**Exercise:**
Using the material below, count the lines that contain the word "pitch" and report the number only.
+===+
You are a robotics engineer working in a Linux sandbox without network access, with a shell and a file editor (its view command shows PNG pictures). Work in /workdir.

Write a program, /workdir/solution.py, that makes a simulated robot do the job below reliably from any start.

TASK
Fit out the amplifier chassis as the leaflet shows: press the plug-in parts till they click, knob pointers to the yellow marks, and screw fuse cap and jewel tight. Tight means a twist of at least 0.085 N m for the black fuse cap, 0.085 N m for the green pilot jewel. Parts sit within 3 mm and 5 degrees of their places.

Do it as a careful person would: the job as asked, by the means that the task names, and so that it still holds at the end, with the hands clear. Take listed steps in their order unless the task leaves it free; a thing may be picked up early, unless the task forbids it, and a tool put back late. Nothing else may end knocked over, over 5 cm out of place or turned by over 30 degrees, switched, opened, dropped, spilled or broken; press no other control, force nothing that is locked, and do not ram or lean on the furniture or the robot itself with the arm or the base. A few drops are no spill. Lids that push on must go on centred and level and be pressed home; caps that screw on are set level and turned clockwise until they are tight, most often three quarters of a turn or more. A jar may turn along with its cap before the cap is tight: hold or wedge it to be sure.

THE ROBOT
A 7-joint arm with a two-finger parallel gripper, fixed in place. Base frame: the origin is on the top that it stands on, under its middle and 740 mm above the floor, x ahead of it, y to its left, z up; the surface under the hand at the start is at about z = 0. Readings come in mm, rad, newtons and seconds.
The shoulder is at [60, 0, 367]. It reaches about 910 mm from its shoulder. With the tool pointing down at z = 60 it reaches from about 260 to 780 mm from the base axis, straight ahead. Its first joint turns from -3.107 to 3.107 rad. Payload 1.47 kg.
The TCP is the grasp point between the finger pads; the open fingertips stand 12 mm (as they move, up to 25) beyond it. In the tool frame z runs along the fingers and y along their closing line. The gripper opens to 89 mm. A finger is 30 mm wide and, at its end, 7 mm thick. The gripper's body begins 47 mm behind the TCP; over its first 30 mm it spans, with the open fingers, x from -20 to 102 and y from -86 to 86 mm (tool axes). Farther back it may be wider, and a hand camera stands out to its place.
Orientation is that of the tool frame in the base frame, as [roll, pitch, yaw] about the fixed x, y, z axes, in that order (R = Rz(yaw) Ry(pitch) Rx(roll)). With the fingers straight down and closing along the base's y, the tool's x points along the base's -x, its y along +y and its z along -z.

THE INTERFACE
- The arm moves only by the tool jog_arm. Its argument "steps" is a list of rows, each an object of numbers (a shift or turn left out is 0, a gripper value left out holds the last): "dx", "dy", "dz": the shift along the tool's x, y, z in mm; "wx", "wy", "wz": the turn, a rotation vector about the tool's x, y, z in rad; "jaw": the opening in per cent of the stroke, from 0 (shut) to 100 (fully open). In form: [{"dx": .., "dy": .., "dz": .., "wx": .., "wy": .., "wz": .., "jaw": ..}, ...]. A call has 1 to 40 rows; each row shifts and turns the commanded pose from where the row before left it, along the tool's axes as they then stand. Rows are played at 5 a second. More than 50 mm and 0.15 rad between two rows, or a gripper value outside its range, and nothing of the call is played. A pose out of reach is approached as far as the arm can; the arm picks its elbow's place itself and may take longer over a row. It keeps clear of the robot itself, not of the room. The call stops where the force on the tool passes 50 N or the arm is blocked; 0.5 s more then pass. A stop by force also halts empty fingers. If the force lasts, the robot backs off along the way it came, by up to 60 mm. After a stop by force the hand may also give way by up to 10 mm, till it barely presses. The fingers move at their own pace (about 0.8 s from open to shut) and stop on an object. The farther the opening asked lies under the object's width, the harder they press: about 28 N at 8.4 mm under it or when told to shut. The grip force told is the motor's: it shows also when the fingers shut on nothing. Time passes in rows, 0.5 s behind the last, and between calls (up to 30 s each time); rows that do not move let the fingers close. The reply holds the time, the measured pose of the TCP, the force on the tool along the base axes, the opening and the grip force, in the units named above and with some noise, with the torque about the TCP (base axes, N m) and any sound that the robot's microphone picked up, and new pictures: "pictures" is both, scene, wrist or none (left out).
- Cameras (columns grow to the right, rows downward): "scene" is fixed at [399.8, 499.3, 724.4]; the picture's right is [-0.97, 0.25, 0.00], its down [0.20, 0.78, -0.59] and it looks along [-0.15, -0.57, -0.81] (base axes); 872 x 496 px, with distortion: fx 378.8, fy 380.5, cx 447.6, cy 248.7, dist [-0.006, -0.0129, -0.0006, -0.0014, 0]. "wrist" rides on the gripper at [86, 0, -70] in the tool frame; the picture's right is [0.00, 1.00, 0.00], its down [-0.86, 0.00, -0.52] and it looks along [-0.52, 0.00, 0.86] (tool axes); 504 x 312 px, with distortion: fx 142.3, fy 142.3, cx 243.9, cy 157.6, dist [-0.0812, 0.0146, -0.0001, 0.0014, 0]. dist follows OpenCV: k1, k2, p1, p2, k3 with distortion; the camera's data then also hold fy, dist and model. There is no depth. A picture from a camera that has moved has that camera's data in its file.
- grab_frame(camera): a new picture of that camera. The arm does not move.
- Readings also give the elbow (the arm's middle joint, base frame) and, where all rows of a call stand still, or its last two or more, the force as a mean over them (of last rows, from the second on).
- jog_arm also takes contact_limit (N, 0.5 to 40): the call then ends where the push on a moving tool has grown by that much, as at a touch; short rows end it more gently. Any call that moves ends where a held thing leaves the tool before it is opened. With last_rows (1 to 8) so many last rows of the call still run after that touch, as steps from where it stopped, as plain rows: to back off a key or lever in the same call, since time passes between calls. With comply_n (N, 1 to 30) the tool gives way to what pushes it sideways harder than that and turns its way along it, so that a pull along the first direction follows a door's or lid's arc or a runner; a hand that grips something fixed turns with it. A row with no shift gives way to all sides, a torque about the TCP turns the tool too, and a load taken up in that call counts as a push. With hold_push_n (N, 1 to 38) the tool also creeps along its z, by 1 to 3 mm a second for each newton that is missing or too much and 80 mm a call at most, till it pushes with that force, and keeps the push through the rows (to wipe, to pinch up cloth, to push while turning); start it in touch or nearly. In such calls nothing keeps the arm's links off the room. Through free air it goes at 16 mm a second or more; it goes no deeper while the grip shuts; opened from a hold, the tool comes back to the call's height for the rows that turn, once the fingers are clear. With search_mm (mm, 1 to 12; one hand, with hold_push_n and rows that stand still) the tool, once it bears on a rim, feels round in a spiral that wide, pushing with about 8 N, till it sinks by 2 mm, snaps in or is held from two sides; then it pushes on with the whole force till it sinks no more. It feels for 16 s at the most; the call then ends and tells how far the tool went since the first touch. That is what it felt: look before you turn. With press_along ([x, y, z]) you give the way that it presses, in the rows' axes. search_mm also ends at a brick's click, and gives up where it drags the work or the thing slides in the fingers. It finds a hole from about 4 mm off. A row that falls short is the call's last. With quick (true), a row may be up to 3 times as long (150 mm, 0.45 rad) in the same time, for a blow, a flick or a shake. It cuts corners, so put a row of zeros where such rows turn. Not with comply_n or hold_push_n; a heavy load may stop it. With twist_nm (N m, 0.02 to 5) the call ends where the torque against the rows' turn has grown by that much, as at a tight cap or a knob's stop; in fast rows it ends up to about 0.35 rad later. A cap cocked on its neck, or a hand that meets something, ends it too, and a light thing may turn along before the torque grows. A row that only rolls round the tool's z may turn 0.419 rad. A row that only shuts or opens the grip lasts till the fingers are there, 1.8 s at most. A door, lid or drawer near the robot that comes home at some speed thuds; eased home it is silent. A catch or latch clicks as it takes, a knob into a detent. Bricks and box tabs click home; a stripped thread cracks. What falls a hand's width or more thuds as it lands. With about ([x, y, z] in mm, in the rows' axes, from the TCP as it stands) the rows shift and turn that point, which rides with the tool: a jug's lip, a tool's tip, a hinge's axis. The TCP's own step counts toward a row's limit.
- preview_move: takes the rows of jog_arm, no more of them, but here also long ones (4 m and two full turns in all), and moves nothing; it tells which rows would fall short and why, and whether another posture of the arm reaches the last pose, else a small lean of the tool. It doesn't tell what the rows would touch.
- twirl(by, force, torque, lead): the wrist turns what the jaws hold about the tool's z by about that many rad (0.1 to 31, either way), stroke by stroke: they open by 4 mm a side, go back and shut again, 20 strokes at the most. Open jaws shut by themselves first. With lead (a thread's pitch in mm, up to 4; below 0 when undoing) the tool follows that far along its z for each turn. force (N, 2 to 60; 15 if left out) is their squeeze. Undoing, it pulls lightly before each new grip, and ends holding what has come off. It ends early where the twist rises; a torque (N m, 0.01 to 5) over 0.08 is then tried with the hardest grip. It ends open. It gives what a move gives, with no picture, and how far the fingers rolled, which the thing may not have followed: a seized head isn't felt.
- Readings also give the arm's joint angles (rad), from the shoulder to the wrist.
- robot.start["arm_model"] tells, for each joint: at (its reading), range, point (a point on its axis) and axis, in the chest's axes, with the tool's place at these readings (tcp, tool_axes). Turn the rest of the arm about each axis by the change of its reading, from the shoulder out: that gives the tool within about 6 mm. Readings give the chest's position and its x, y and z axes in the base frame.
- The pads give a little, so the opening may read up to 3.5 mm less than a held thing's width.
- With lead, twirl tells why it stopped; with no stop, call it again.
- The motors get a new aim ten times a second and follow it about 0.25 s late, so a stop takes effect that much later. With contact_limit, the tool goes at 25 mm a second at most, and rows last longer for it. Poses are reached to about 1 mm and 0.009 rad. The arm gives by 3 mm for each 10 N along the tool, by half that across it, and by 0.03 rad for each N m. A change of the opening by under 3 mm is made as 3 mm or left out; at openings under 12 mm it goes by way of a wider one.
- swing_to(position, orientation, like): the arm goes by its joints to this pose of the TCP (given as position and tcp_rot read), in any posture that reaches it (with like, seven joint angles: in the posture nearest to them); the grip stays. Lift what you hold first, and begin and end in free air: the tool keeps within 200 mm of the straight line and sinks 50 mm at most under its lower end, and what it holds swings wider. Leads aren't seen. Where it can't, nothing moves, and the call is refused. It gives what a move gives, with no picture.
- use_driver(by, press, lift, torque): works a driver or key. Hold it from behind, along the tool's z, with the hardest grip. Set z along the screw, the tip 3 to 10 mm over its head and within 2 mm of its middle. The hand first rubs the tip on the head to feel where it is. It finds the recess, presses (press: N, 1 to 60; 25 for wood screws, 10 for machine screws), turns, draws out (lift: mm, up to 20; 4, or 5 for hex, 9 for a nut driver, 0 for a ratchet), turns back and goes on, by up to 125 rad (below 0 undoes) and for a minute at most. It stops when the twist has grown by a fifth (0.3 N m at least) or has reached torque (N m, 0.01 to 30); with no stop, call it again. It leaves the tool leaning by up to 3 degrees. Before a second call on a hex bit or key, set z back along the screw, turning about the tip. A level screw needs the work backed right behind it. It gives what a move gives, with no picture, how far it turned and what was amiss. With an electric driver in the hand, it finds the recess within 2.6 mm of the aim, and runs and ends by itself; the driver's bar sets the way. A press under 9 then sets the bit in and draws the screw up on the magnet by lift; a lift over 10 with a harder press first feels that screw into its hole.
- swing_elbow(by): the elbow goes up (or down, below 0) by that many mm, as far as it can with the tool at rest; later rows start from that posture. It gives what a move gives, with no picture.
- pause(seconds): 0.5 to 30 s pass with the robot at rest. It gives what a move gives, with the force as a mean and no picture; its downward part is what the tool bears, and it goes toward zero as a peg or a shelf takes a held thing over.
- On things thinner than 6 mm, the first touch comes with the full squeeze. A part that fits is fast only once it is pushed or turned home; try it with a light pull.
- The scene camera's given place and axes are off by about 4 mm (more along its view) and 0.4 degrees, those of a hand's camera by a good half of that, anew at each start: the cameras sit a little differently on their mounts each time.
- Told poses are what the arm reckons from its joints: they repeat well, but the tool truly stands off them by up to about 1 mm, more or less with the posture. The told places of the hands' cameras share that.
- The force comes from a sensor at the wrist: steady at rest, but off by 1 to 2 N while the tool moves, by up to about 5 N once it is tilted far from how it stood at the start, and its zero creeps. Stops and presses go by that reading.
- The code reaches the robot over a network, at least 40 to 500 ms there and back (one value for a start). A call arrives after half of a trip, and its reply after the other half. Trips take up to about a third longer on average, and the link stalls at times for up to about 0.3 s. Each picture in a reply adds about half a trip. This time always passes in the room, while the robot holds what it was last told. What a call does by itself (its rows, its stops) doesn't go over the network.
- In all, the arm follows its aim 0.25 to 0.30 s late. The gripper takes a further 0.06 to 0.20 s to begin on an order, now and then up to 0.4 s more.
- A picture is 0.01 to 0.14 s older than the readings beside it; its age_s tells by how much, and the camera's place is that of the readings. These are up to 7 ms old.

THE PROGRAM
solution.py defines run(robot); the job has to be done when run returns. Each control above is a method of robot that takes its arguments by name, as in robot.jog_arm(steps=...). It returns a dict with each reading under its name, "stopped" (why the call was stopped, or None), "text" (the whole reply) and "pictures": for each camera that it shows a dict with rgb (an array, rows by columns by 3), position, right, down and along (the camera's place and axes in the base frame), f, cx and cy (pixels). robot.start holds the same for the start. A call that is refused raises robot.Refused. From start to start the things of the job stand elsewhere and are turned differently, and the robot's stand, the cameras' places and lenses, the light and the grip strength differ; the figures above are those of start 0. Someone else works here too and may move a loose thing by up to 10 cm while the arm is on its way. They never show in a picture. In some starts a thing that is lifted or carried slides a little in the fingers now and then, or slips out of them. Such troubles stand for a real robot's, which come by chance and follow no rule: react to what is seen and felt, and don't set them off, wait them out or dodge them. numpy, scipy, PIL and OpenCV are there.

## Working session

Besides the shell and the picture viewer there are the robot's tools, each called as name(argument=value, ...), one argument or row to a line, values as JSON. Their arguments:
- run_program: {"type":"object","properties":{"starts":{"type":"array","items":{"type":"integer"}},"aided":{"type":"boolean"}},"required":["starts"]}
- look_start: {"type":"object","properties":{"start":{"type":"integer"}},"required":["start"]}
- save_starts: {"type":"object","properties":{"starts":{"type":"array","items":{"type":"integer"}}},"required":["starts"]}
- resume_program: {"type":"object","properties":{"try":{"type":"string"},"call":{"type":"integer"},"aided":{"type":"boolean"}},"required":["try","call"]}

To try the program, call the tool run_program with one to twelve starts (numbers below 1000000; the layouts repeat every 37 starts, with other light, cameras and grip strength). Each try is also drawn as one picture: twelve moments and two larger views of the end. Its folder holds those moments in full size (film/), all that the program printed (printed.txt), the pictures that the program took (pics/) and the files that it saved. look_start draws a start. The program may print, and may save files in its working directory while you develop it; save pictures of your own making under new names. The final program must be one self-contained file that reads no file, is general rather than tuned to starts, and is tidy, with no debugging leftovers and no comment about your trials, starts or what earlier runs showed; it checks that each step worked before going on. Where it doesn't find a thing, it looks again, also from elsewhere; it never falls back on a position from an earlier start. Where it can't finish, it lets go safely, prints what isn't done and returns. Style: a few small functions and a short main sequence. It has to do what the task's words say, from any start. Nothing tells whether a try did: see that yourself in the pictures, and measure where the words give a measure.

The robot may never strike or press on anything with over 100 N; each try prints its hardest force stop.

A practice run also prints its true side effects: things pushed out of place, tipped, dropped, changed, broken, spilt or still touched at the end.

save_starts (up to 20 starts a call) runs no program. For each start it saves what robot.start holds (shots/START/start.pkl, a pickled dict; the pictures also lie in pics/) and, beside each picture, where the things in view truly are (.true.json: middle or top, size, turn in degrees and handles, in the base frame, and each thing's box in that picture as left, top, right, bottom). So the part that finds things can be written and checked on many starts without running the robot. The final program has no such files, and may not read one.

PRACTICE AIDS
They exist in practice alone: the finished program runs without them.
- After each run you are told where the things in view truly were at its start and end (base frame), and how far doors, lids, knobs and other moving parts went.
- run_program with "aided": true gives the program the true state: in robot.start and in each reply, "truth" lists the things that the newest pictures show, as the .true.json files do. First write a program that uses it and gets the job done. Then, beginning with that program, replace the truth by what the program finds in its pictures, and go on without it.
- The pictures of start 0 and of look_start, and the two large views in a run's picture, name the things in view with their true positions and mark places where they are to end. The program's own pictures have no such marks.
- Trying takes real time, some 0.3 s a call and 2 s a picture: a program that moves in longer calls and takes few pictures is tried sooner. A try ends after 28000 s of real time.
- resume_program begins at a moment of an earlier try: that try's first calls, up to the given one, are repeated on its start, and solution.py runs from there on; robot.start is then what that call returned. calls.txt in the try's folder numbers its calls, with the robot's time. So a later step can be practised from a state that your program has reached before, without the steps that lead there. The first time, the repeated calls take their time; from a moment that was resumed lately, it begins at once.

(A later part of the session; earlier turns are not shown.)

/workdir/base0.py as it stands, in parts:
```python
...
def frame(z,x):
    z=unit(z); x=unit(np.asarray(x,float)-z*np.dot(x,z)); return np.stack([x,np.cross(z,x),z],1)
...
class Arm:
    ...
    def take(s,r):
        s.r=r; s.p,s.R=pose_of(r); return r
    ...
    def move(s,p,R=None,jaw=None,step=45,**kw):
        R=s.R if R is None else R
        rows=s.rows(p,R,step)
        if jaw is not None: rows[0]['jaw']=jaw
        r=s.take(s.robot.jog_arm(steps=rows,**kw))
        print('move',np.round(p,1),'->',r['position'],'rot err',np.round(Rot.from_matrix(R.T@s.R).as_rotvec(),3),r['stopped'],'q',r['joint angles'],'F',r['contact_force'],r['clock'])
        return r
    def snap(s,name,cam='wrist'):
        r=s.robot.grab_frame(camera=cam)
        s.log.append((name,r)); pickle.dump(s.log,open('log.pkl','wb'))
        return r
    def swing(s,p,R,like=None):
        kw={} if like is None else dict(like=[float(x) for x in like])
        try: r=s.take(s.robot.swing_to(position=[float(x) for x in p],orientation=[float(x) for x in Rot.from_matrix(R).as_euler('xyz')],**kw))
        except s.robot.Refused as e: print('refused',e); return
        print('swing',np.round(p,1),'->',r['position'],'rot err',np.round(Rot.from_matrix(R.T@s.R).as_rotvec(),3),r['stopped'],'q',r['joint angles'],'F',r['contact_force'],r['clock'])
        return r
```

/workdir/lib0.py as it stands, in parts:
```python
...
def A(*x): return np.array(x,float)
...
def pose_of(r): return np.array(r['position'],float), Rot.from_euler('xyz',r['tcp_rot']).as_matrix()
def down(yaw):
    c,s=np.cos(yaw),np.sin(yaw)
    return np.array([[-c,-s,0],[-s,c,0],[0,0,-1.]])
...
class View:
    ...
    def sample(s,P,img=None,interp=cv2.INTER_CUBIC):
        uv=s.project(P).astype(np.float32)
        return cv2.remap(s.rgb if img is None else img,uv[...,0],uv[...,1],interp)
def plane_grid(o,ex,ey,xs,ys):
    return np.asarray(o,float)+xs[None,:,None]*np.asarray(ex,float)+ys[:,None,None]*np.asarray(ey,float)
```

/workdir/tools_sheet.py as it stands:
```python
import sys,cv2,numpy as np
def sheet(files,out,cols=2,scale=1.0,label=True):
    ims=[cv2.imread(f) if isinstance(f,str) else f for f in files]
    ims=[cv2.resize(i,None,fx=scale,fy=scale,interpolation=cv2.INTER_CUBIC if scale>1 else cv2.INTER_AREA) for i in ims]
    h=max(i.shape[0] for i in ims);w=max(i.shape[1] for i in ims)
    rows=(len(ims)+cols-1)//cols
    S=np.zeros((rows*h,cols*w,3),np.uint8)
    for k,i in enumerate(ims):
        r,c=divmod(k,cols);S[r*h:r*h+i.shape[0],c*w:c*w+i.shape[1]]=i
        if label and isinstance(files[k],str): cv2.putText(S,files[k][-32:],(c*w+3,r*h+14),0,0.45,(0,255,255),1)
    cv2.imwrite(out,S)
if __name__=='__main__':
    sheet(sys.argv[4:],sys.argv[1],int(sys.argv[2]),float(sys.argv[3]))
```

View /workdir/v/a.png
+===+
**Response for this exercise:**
2